Марлен жуёт губы, сдирает сухую кожу. Это было невозможным решением. Со стороны, может и могло показаться легче, но Марлен находится не в стороне. Она варится в этом дерьме с остальными заражёнными. Взгляд мажет по Астариону под боком. Он сидит на стуле, играется с ножом и вырезает непонятные символы на камне-столе. Словно ей напоказ. Она разглядывает закорючки долго, из-за чего привлекает внимание Астариона. Он поднимает на неё глаза и ухмыляется. Она смотрит на него в ответ и не понимает, что в этих символах такого, что он так ядовито-пошло выглядит. Марлен моргает.
— За какой путь голосуешь? — она явно устала, хотя всего полдень. Отсутствие хорошего сна и питания уже давно не так сильно волновало Марлен, но сказывалось на её состоянии сильно. Мама бы наверняка отвесила ей подзатыльник за такое халатное отношение к себе.

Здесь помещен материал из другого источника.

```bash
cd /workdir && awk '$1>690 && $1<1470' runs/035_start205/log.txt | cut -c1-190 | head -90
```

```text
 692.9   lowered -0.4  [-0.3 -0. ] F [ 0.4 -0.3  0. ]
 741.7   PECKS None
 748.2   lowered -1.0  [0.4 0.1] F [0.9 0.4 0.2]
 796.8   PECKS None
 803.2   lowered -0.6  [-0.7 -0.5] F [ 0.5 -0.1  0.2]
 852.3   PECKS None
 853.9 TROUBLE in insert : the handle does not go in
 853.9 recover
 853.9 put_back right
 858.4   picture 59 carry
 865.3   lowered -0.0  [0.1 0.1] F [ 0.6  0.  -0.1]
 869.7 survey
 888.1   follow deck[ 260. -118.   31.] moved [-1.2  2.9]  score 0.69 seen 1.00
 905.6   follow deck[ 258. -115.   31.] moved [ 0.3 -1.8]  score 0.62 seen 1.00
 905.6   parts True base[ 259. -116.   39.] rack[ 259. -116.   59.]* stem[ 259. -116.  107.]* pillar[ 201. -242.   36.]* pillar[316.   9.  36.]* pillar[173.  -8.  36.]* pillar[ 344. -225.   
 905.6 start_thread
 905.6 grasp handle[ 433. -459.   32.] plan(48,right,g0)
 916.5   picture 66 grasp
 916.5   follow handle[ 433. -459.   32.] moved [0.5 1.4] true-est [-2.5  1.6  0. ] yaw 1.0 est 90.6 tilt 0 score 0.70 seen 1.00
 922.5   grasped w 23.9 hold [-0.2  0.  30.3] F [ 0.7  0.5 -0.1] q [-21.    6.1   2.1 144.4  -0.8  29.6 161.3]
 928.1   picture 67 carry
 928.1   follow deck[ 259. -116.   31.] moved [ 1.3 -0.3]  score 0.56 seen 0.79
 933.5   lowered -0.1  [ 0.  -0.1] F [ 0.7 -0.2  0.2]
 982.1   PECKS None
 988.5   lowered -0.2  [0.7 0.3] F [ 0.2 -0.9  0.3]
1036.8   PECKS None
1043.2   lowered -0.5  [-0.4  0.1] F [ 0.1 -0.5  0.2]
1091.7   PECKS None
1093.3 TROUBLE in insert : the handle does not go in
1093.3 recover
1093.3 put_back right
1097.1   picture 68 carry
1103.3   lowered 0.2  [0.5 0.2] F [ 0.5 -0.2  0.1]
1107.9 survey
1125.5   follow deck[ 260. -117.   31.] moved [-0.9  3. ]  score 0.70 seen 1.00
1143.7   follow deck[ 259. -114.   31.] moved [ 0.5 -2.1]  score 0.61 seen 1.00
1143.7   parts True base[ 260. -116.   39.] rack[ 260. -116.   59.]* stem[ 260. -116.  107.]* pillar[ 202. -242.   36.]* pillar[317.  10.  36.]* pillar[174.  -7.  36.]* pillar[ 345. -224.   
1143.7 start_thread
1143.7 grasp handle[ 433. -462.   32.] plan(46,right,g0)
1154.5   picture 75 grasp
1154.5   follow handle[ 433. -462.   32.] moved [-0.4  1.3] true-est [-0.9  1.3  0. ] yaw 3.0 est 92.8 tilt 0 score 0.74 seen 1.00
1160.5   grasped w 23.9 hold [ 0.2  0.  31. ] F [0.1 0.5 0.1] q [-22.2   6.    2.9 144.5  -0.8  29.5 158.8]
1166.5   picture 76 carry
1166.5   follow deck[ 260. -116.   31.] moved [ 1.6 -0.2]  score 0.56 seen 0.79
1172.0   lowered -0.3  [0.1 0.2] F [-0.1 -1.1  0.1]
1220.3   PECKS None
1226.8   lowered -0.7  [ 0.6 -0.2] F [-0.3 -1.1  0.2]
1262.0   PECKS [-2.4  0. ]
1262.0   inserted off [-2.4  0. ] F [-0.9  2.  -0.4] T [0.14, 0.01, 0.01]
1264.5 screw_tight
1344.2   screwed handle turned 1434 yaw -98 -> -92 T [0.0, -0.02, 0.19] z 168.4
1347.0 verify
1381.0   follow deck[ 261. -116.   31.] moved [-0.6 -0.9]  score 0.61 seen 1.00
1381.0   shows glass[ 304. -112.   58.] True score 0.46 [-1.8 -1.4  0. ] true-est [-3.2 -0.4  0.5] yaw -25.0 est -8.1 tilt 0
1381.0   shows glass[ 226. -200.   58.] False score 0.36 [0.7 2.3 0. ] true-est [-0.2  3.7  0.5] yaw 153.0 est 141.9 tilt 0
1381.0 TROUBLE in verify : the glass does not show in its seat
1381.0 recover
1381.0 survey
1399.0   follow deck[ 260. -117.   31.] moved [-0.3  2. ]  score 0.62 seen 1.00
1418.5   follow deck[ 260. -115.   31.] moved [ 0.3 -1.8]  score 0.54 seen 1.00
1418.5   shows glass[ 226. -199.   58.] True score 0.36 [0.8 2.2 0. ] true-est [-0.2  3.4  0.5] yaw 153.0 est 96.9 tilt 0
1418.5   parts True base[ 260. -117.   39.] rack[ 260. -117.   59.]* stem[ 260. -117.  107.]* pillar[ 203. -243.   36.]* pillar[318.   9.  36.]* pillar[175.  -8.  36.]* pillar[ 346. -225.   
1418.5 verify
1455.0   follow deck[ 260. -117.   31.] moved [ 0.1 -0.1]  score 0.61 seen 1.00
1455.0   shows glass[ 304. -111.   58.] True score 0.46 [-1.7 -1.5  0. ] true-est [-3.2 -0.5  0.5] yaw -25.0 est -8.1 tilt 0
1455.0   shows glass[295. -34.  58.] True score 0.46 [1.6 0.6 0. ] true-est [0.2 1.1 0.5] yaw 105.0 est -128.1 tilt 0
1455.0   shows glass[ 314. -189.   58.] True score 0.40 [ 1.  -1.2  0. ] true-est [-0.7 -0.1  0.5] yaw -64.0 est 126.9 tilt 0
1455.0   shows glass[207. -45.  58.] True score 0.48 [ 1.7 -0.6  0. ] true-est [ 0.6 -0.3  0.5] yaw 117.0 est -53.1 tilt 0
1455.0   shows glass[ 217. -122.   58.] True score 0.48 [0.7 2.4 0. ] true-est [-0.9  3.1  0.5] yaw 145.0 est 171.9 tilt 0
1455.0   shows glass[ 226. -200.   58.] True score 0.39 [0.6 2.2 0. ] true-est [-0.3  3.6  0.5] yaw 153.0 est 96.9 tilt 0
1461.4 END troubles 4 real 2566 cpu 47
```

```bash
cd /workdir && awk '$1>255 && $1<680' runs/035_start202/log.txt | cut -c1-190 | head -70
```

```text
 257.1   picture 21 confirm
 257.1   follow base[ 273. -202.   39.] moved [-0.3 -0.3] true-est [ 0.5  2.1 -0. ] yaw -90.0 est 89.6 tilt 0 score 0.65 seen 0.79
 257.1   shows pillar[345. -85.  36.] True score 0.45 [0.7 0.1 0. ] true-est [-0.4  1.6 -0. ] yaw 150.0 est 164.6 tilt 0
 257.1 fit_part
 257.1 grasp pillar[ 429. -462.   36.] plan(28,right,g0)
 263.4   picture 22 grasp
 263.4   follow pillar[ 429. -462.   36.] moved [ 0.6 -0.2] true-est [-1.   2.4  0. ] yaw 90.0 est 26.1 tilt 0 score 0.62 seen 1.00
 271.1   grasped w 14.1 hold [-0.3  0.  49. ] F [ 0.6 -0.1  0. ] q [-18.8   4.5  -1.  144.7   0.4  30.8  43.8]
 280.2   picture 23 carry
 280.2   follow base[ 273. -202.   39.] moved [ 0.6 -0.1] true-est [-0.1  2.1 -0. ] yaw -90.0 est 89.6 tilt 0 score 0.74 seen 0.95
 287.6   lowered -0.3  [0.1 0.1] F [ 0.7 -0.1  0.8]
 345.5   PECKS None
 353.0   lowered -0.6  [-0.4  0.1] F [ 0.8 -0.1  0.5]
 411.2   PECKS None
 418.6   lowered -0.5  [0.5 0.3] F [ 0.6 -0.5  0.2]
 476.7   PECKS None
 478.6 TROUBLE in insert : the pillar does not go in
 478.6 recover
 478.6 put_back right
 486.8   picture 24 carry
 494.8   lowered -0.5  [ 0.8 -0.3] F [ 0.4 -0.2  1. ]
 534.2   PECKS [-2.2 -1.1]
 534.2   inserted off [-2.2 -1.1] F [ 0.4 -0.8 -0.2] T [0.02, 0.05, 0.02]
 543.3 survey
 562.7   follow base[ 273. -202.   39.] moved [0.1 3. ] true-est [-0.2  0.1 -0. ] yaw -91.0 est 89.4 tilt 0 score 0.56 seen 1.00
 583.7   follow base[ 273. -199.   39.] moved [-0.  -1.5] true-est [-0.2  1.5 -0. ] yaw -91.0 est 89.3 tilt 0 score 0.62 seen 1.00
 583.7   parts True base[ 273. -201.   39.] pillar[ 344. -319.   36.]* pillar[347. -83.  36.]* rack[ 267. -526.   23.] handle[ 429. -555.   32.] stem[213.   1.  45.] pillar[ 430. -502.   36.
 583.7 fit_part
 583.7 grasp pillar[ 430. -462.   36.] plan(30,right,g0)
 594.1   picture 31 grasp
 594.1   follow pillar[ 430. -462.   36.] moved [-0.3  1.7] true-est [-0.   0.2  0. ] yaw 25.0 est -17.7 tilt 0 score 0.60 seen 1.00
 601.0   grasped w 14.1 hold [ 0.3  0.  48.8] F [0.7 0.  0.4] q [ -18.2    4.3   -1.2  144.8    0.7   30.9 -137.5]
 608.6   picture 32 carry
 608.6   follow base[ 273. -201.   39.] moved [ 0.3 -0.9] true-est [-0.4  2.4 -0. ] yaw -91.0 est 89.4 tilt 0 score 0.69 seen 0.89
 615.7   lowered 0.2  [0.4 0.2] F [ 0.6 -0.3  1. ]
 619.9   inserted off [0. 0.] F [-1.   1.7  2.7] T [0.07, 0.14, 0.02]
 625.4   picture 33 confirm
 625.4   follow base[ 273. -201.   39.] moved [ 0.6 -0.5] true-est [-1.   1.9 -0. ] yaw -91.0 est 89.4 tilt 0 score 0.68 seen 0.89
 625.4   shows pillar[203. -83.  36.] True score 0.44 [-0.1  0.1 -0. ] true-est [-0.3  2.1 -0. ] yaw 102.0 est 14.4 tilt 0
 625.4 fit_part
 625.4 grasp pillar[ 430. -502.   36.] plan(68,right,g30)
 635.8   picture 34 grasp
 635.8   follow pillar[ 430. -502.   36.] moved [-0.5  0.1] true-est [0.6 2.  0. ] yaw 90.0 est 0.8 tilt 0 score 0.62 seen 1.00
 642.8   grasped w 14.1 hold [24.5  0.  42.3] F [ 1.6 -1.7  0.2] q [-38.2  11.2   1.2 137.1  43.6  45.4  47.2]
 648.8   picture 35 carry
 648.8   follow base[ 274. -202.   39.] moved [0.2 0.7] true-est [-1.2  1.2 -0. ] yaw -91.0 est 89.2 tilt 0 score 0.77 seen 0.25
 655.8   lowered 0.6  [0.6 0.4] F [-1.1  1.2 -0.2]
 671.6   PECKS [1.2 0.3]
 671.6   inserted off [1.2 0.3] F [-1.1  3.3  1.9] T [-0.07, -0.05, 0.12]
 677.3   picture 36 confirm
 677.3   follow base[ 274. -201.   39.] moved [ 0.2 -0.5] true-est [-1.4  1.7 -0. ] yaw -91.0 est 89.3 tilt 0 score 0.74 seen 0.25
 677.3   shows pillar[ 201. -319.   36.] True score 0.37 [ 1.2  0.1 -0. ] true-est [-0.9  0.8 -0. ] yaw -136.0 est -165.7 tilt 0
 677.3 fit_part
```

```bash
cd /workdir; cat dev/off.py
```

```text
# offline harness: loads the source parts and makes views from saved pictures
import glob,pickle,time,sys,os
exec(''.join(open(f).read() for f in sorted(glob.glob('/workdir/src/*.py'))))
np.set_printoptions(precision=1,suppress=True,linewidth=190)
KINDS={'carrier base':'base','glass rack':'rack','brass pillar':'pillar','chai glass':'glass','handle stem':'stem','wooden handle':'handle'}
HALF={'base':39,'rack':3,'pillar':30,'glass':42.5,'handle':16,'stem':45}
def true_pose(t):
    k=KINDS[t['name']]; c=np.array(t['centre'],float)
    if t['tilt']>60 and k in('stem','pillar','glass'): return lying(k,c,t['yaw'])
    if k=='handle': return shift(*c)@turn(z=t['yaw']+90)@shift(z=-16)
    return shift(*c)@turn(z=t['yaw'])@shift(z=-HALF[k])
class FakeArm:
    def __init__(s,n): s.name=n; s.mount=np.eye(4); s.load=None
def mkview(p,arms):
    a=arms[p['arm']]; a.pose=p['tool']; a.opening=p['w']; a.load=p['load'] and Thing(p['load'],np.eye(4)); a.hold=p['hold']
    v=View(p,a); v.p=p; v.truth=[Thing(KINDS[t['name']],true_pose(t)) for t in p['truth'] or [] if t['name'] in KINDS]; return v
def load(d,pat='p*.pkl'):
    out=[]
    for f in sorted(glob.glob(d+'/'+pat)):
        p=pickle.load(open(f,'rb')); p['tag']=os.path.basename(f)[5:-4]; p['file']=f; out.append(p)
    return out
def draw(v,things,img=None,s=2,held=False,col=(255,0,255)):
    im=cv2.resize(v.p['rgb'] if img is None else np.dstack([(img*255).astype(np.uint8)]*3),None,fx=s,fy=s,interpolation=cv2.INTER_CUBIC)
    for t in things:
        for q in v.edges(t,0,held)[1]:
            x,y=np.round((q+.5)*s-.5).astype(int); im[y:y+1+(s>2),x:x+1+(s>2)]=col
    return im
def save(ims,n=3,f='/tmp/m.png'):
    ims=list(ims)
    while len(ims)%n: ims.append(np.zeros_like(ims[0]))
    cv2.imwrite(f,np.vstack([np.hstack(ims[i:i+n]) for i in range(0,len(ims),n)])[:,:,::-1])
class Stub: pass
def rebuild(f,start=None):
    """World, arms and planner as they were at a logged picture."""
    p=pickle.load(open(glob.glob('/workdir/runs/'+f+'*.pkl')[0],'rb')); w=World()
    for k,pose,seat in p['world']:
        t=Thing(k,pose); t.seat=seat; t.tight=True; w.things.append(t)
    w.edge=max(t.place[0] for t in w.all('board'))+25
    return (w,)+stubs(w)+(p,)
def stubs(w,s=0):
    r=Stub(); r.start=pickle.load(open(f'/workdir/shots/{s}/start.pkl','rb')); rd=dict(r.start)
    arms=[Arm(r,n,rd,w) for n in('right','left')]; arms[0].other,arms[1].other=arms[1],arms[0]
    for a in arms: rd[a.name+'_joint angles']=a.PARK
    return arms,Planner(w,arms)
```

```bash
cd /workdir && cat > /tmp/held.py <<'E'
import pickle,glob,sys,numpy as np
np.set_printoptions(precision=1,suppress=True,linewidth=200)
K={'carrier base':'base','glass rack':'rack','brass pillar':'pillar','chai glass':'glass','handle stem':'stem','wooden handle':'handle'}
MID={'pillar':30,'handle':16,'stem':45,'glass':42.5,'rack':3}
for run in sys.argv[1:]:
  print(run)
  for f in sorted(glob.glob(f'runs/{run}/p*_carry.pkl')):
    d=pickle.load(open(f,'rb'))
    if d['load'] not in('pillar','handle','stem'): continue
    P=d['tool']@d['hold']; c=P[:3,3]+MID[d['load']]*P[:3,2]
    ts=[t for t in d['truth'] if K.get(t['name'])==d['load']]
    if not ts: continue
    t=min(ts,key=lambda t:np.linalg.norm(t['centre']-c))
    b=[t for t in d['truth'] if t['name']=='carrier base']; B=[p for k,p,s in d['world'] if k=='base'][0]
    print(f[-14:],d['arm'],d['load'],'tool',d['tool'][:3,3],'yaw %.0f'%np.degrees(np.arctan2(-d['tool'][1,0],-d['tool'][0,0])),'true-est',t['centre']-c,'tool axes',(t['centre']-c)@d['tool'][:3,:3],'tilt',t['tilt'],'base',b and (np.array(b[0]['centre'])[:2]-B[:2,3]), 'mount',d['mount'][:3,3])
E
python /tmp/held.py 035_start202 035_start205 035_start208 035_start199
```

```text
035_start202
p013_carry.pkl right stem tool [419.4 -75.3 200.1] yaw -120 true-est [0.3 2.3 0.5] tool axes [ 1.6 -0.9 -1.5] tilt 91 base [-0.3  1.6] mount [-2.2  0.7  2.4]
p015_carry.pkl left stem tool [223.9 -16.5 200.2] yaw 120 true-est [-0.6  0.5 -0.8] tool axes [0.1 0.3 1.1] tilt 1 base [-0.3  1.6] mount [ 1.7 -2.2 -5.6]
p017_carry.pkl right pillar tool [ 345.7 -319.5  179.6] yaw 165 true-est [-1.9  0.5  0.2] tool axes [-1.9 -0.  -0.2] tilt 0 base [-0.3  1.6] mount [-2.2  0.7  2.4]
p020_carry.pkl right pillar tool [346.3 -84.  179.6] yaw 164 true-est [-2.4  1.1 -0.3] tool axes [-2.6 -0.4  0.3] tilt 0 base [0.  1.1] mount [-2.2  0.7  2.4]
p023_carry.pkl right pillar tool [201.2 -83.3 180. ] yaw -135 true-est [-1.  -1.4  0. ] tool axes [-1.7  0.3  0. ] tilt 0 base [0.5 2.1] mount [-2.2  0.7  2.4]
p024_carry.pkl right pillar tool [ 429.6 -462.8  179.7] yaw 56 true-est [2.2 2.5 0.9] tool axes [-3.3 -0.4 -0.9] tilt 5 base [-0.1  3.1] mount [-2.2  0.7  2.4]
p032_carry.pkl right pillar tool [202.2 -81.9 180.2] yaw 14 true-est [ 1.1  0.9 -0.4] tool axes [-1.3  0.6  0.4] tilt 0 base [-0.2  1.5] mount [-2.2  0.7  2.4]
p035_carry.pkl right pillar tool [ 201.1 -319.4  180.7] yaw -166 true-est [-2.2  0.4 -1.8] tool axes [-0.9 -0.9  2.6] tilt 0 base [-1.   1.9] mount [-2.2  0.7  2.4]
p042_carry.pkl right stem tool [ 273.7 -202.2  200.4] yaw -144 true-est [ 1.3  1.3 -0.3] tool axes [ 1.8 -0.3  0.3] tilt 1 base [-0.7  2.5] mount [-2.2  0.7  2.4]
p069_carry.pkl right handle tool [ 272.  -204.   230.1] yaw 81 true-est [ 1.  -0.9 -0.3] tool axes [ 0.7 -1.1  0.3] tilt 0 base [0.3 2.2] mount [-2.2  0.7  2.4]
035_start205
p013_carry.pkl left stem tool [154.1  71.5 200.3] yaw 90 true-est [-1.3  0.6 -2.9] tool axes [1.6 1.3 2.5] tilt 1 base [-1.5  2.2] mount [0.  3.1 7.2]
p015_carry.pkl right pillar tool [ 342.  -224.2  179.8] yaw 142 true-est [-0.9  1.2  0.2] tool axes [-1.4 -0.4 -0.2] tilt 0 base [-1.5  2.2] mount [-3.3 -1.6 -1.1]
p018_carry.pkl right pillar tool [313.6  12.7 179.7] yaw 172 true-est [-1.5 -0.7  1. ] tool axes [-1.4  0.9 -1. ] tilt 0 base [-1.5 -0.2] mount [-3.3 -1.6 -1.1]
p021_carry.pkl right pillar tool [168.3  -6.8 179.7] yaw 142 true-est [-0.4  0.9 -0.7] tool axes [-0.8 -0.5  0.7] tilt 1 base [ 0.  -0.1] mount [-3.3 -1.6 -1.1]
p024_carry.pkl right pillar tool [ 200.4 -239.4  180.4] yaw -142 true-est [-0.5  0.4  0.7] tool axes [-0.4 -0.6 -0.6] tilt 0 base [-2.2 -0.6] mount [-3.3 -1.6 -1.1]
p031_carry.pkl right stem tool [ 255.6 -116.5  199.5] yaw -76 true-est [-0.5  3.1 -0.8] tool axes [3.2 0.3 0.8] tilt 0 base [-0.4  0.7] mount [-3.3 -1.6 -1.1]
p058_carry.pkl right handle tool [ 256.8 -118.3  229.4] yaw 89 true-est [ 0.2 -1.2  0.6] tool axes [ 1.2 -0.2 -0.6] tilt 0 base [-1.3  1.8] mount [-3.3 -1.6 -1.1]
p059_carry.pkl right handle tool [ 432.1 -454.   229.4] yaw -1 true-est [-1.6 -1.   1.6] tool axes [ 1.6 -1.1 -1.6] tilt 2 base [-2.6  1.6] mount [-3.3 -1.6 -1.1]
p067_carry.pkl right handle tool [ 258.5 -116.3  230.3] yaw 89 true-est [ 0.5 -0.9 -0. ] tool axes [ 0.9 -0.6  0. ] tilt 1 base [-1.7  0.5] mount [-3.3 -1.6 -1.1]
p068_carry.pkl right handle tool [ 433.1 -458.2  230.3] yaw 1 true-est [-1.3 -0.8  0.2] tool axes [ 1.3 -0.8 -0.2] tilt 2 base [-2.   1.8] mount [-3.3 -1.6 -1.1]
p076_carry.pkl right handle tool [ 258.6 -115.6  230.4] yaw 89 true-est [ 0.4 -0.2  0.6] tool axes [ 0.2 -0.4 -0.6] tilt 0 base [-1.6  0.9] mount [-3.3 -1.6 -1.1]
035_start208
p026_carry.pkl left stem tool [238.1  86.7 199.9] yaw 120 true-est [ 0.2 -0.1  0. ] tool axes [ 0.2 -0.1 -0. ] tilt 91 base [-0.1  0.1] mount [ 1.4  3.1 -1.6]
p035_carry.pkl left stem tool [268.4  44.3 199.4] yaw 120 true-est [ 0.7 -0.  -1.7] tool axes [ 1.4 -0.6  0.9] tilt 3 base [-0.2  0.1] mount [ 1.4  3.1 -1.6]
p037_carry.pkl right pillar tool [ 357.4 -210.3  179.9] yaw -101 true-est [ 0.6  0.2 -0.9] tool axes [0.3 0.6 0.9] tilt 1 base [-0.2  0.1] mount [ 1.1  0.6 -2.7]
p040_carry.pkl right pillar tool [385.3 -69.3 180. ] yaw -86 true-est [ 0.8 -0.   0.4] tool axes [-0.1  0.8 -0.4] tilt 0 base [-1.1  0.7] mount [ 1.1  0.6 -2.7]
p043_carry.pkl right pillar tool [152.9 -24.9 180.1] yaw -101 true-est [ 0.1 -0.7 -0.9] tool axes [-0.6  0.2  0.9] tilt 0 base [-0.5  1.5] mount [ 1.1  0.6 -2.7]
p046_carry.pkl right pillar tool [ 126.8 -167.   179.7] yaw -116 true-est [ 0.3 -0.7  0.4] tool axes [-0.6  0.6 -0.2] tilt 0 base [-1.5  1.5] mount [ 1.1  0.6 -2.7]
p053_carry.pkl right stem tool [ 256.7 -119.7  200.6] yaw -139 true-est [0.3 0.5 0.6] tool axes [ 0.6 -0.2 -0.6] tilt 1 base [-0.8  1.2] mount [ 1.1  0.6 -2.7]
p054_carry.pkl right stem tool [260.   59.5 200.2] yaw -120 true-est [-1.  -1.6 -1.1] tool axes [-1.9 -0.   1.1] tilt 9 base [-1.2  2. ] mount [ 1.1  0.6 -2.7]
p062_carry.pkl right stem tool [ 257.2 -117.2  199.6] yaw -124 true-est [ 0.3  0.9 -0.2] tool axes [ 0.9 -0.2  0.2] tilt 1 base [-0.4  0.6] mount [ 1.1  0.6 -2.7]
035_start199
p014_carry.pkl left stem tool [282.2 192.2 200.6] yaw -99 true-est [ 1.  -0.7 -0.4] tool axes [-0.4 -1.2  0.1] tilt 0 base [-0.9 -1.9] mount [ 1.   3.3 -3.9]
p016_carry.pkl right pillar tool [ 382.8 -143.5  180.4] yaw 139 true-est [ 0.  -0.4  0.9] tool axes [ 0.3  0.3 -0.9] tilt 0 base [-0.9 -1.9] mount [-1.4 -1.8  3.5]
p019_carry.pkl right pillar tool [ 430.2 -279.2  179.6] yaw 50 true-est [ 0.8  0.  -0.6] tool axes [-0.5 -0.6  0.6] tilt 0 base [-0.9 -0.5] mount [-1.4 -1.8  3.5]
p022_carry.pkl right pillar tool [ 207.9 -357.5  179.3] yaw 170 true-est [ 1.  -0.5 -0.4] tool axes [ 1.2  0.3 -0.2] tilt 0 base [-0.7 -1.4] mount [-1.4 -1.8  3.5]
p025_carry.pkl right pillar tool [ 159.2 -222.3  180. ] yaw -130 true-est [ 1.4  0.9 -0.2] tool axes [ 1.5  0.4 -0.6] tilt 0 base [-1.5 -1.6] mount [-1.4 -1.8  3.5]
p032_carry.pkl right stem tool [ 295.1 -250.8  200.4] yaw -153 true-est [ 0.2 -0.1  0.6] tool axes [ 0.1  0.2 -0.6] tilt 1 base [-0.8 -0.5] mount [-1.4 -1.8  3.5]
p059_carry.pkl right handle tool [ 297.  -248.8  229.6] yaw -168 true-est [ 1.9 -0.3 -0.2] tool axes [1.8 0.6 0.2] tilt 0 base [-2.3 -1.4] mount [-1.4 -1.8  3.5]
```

Астарион хмыкает, пожимает плечами, касается подушечкой пальца кончика ножа. Проступает тёмная, почти чёрная кровь из небольшой раны.
— Не хочется, конечно, лишаться солнца, но и по горам лазать не в моём вкусе, лисичка.
Она всё ещё не понимает, почему он называет её лисой. Она не похожа на лису и уж тем более не первая красавица. И она не хитрая. Совершенно.
Марлен ведёт ухом, когда к ней подходят со спины. Гейл. Он встаёт рядом, чуть косит взглядом на Марлен, когда та пристально оглядывает его руки.
— Если хочешь спросить меня о том же, то у меня схожее с Астарионом мнение.
Марлен шумно выдыхает и потирает глаза пальцами обеих рук. В итоге только трое из восьми точно знают, каким путём хотят пройти. Замечательно. Марлен хочет захныкать, но молчит. Нельзя.